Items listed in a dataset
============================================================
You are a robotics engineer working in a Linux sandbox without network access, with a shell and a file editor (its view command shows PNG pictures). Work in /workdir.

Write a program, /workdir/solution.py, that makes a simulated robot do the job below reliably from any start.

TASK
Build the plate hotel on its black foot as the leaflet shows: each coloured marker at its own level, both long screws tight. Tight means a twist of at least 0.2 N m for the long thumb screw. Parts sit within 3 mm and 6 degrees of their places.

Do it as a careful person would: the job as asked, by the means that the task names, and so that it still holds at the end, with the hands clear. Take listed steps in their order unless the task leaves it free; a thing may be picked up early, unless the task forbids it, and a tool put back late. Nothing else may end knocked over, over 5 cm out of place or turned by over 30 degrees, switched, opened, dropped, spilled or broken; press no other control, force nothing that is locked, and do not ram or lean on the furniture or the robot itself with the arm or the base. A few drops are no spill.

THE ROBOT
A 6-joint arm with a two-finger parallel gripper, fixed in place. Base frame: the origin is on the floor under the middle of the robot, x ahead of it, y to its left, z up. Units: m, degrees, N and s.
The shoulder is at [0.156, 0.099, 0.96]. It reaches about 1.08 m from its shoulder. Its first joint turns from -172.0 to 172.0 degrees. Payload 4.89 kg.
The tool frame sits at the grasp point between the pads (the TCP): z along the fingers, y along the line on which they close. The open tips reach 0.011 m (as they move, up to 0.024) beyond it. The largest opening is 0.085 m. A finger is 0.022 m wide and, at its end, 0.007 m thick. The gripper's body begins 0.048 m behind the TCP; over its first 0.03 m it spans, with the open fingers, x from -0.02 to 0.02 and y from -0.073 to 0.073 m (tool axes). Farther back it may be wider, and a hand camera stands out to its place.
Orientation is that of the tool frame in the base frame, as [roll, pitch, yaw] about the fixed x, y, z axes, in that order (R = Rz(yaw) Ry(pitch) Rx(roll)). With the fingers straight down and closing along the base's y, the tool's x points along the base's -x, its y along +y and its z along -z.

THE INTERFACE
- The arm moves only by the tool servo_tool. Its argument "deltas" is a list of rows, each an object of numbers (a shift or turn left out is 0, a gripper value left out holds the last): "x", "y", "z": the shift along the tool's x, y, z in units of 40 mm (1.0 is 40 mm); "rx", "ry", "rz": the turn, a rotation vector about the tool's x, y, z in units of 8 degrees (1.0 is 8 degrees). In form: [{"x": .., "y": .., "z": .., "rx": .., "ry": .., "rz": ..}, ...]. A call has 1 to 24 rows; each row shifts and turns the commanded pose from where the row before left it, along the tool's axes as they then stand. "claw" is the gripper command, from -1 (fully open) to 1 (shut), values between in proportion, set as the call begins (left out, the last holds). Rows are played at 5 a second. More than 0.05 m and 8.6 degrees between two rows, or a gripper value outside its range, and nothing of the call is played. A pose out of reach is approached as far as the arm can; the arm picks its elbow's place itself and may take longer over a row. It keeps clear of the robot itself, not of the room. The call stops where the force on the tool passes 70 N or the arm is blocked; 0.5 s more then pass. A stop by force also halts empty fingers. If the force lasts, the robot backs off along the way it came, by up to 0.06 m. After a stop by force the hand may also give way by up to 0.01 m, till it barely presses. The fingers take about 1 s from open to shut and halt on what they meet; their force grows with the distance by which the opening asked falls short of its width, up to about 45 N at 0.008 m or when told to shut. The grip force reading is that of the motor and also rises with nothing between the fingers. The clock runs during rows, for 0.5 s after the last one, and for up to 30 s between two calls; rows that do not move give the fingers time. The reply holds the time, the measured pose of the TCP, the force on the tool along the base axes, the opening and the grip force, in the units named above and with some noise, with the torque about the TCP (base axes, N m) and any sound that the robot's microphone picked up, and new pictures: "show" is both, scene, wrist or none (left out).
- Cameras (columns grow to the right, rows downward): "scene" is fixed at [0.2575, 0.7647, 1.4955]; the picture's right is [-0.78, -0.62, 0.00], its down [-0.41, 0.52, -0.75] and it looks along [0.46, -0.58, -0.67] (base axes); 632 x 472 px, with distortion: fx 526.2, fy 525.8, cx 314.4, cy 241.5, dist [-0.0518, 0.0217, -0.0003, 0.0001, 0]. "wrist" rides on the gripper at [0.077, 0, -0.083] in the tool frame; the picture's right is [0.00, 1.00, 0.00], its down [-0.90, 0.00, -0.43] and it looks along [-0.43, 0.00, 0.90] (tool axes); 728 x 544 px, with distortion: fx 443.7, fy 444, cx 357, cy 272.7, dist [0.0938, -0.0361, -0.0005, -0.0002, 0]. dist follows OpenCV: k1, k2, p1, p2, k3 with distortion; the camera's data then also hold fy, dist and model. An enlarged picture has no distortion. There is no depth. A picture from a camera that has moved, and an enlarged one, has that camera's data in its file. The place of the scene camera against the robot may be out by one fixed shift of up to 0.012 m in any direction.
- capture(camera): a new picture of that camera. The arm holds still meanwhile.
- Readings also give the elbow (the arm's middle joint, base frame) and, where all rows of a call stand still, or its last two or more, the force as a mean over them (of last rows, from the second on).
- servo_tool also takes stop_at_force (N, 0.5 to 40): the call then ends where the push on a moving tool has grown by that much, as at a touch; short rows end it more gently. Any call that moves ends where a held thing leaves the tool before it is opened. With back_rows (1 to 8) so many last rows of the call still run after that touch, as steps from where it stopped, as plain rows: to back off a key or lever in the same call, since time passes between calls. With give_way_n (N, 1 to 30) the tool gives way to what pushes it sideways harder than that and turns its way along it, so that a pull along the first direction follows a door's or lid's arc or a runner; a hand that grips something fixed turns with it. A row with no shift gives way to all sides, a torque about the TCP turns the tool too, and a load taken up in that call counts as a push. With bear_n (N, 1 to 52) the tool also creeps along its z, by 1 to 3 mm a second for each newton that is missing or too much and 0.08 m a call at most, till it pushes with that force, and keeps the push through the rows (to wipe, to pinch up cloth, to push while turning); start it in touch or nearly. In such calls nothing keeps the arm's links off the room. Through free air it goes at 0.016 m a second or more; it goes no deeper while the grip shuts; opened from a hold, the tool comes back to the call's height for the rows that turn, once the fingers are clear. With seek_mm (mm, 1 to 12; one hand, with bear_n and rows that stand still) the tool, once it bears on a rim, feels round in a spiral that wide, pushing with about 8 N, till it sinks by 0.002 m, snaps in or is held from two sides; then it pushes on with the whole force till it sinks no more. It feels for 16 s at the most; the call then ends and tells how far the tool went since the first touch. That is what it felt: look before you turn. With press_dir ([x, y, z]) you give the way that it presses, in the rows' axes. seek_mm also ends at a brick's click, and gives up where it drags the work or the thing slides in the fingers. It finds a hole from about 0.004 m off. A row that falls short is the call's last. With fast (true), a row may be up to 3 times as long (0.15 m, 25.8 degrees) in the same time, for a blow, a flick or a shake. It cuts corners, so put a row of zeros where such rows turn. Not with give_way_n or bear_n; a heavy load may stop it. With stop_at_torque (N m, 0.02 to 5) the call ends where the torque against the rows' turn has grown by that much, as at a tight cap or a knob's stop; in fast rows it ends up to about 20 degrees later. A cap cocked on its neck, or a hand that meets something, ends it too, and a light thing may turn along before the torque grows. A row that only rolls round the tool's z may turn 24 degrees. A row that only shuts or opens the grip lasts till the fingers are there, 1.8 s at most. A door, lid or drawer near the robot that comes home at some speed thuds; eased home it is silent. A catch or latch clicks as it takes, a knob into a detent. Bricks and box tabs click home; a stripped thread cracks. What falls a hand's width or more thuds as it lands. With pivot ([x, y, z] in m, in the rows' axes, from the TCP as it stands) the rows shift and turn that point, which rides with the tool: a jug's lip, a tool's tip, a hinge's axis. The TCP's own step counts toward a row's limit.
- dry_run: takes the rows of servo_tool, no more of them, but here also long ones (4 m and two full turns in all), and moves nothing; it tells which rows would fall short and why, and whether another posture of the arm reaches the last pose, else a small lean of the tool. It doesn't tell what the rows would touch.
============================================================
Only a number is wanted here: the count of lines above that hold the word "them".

2